We are, I hope, all too busy to need any answer to such childish,
uncandid reasoning as this."
And then the Letter goes on to give, with the fullest apparatus of details,
dates, and authorities, the miserable tale of religious persecution
practised, during three centuries, at home and abroad, by Anglicans on
Puritans, by Protestants on Romanists, by orthodox Protestants on heterodox
Protestants; and then, to clinch his argument and drive it home, he gives
the substance of the Penal Code under which Irish Catholics suffered so
cruelly and so long.
"With such facts as these, the cry of persecution will not do; it is
unwise to make it, because it can be so very easily, and so very
justly retorted. The business is to forget and forgive, to kiss and be
friends, and to say nothing of what has passed; which is to the credit
of neither party. There have been atrocious cruelties, and abominable
acts of injustice, on both sides. It is not worth while to contend who
shed the most blood, or whether death by fire is worse than hanging or
starving in prison. As far as England itself is concerned, the balance
may be better preserved.
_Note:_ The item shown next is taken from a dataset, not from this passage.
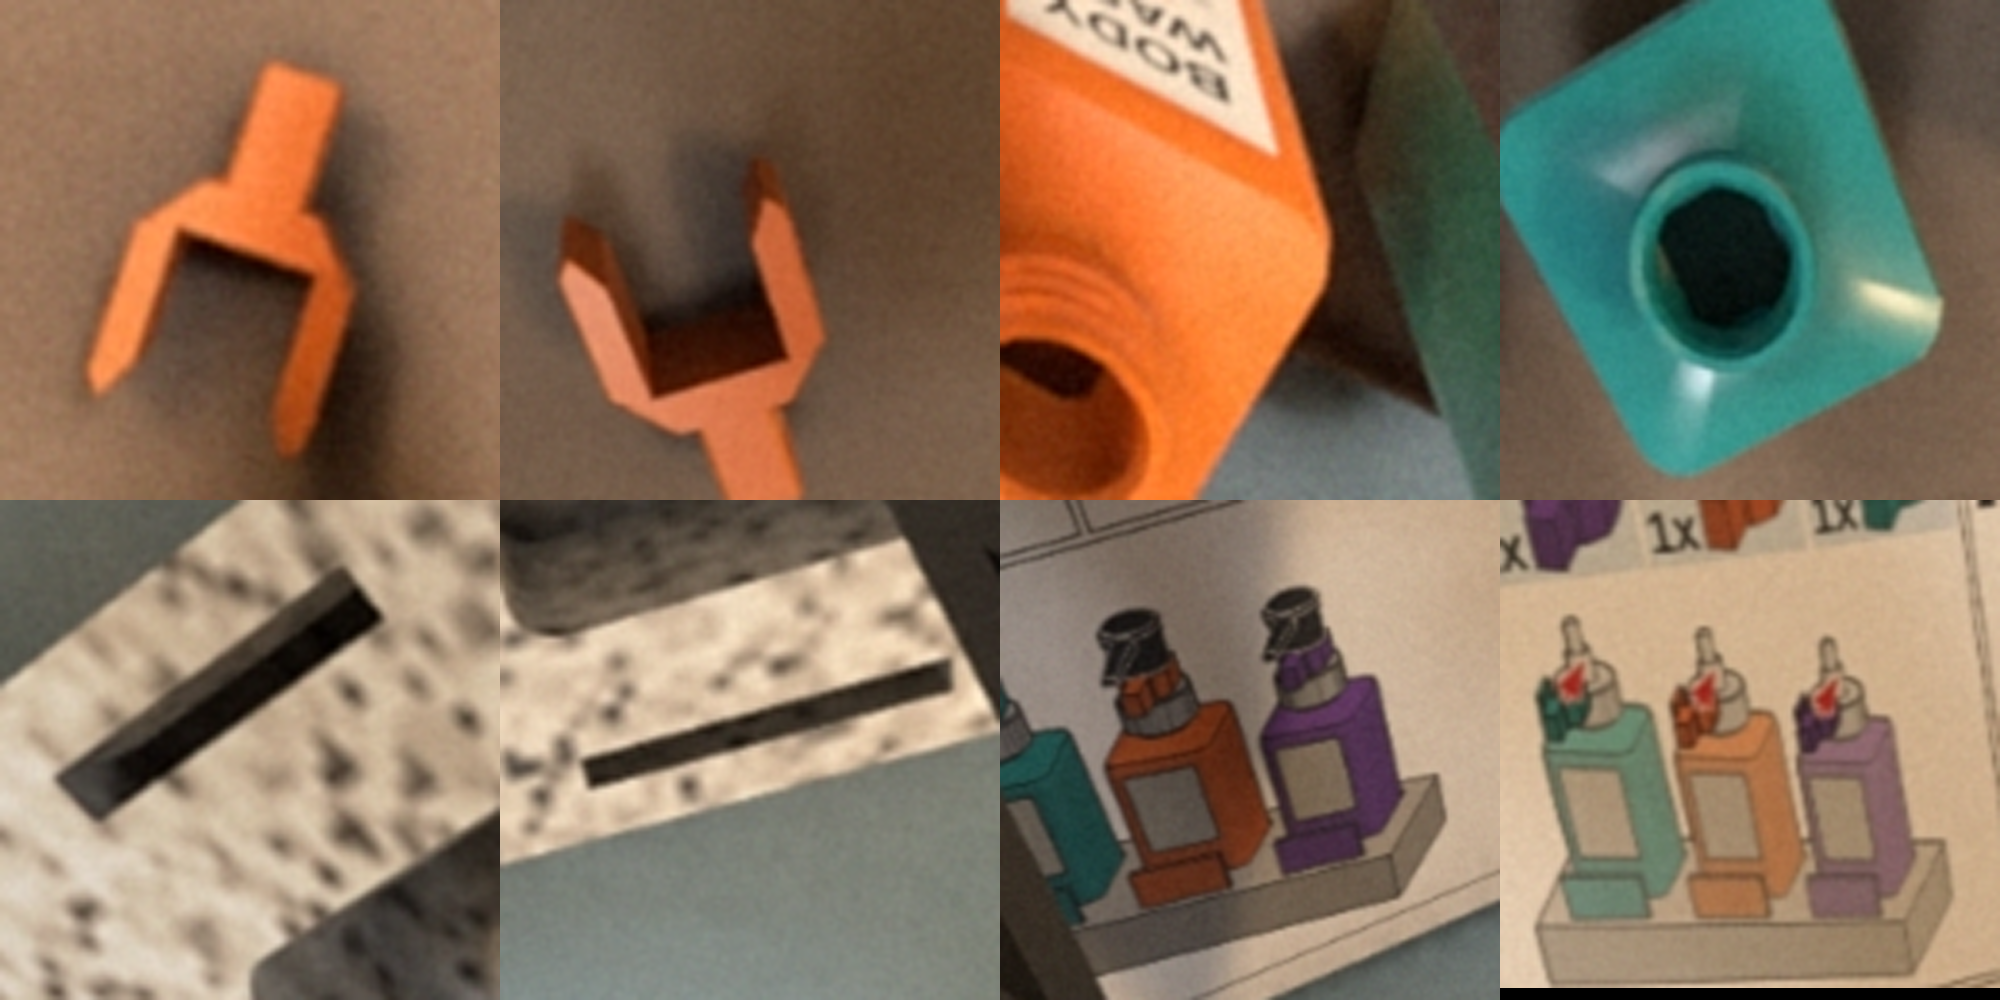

Cruelties exercised upon the Irish go for
nothing in English reasoning; but if it were not uncandid and
vexatious to consider Irish persecutions[90] as part of the case, I
firmly believe there have been two Catholics put to death for
religious causes in Great Britain for one Protestant who has suffered:
not that this proves much, because the Catholics have enjoyed the
sovereign power for so few years between this period and the
Reformation; and certainly it must be allowed that they were not
inactive, during that period, in the great work of pious combustion.